Разумеется, гены, которые мы получаем от родителей, влияют на врожденную химическую активность мозга, но «наша сущность» также определяется детством и жизненным опытом. Думаю, люди назвали бы меня общительной, уверенной в себе и напористой, какими были мои отец и мать, и наши обычаи сыграли в этом определенную роль. Жизненный опыт вносит свой вклад в то, как проявляются наши гены. Когда у нас дома были гости, от всей детворы требовалось прочитать стишок, спеть песенку либо сыграть что-то на пианино. Мы не могли отказаться или застесняться. Пожалуй, это помогало учиться взаимодействовать с другими людьми. Учителя из нашей маленькой страны ценились везде в мире. И, судя по всему, у валлийцев имеется склонность к театральности.

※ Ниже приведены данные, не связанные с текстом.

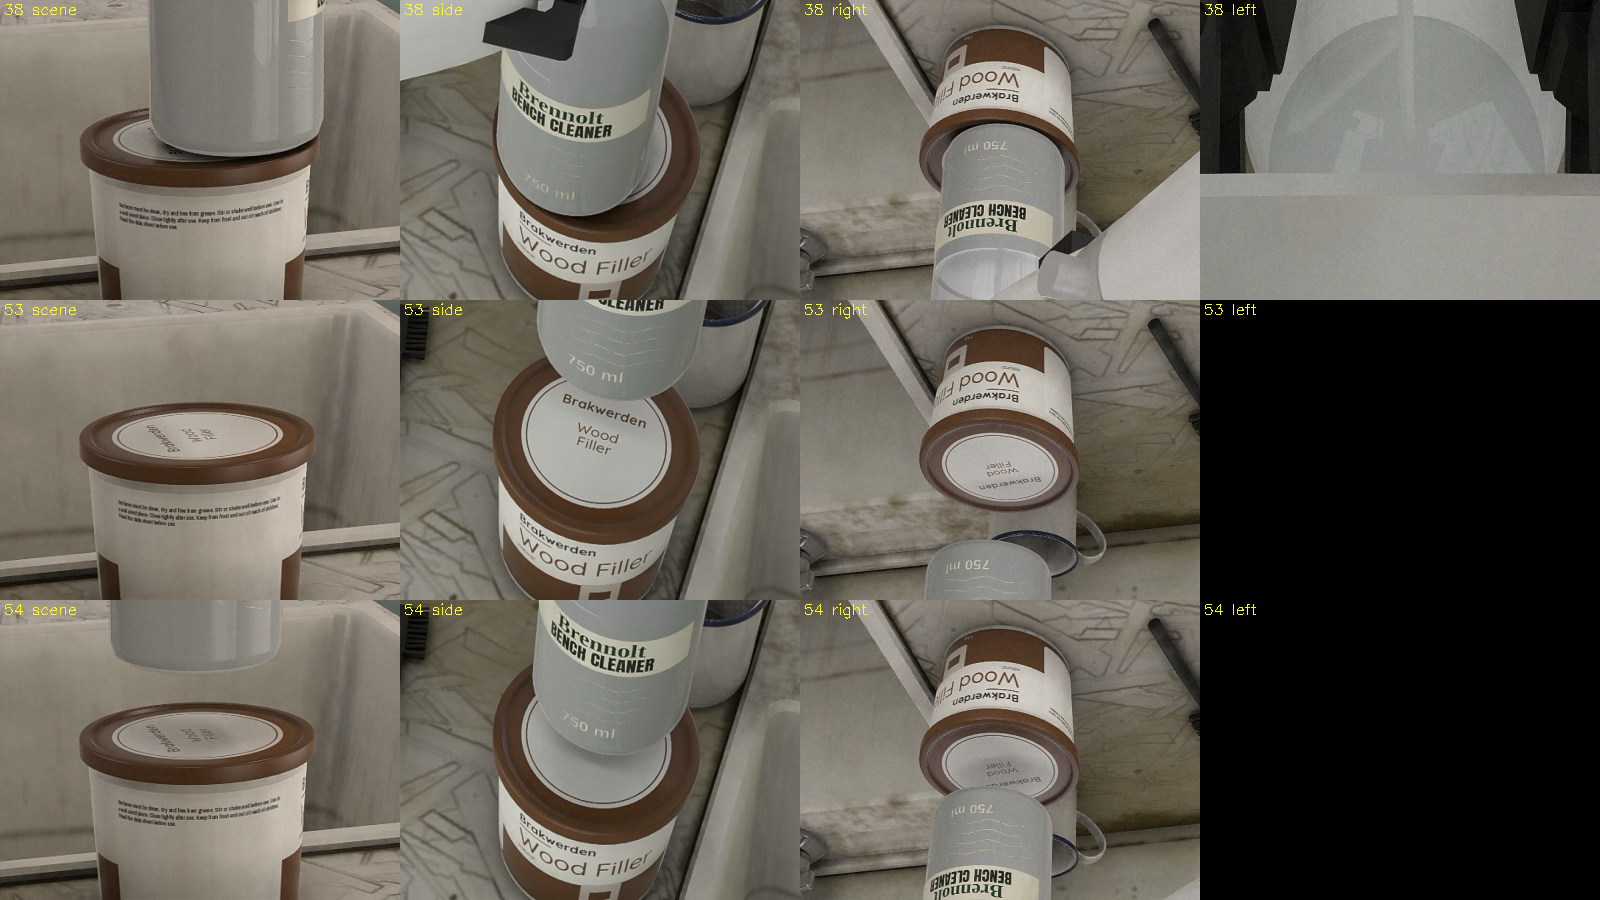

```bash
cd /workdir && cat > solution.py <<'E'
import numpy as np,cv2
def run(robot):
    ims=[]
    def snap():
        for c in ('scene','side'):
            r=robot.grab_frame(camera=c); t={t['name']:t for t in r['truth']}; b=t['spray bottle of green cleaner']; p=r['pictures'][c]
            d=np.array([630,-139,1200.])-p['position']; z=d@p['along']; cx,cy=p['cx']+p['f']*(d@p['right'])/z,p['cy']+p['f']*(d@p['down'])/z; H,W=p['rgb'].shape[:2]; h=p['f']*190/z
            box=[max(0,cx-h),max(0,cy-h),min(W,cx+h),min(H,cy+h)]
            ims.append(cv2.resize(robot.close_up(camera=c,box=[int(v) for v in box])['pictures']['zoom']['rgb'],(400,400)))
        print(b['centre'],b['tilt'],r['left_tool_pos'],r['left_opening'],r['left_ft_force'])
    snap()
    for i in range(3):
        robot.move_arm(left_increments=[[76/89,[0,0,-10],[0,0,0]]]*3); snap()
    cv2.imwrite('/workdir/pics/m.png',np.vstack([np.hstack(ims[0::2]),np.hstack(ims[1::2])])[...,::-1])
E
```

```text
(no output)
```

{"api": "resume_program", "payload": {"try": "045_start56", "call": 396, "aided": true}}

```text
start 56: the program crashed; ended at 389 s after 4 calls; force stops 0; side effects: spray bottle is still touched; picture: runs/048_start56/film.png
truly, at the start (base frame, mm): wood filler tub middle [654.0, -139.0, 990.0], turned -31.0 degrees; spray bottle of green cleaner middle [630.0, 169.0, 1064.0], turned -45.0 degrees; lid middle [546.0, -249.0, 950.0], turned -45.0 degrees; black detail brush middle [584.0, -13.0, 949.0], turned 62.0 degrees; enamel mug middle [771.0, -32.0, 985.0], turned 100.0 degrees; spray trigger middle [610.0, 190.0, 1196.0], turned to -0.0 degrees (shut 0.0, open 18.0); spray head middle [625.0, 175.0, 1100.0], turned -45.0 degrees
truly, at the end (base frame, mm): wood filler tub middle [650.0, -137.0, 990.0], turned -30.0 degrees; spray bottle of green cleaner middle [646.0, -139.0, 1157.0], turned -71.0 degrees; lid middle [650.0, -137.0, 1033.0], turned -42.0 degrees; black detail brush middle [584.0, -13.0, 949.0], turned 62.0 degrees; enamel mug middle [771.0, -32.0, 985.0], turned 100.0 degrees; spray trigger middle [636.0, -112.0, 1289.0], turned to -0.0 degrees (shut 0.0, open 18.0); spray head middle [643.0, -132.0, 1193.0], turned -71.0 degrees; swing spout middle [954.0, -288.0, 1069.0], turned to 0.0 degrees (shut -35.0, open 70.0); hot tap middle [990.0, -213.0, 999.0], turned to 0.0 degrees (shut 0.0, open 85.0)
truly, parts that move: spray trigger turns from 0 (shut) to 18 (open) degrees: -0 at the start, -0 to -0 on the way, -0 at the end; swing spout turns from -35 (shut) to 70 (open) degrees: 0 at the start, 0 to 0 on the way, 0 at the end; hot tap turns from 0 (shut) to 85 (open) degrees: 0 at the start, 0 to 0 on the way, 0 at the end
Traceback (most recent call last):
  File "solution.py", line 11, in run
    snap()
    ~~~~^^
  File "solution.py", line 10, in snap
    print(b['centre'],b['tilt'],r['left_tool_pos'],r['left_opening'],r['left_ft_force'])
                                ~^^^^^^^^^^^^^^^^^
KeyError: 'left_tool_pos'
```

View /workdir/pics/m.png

В отличие от современной, наша жизнь никак не ограничивалась из-за переживаний родителей об опасных незнакомцах. Про любого чужака, появившегося в нашем поселке, тут же все узнавали, да и в любом случае мы редко когда видели кого-то, кого совсем не знали. Пока я не уехала из долины, мне не попадались темнокожие люди, хотя несколько человек вроде бы жили в доках Кардиффа, и английскую речь я слышала только от своего дяди Фреда. Еще в нашем районе жил один эксгибиционист. Все его знали, и никто не боялся. Говорили, что он слишком усердно учился, отчего у него «поехала крыша». Бедняга – он слонялся по округе в старом армейском пальто, и все называли его «Орган Морган». Теперь-то я понимаю, почему. Мы иногда натыкались на него с моей лучшей подругой во время наших «приключений». Нам нравились книги Энид Блайтон про «Великолепную пятерку», и мы не сомневались, что, подобно ее героям, будем распутывать разные тайны. Наделав бутербродов с вареньем и стащив пирог из буфета, мы отправлялись в горы в поисках загадок, которые сможем решить. Найти нам ничего не удавалось, и мы возвращались домой с фиолетовыми от черники ртами, руками и коленями, а также промокшими из-за местами болотистой почвы ногами. Порой нас немного пугали горные пони, пытавшиеся вытащить содержимое наших маленьких сумок. Они до сих пор скитаются по горам над долиной и при любой возможности выпрашивают угощения.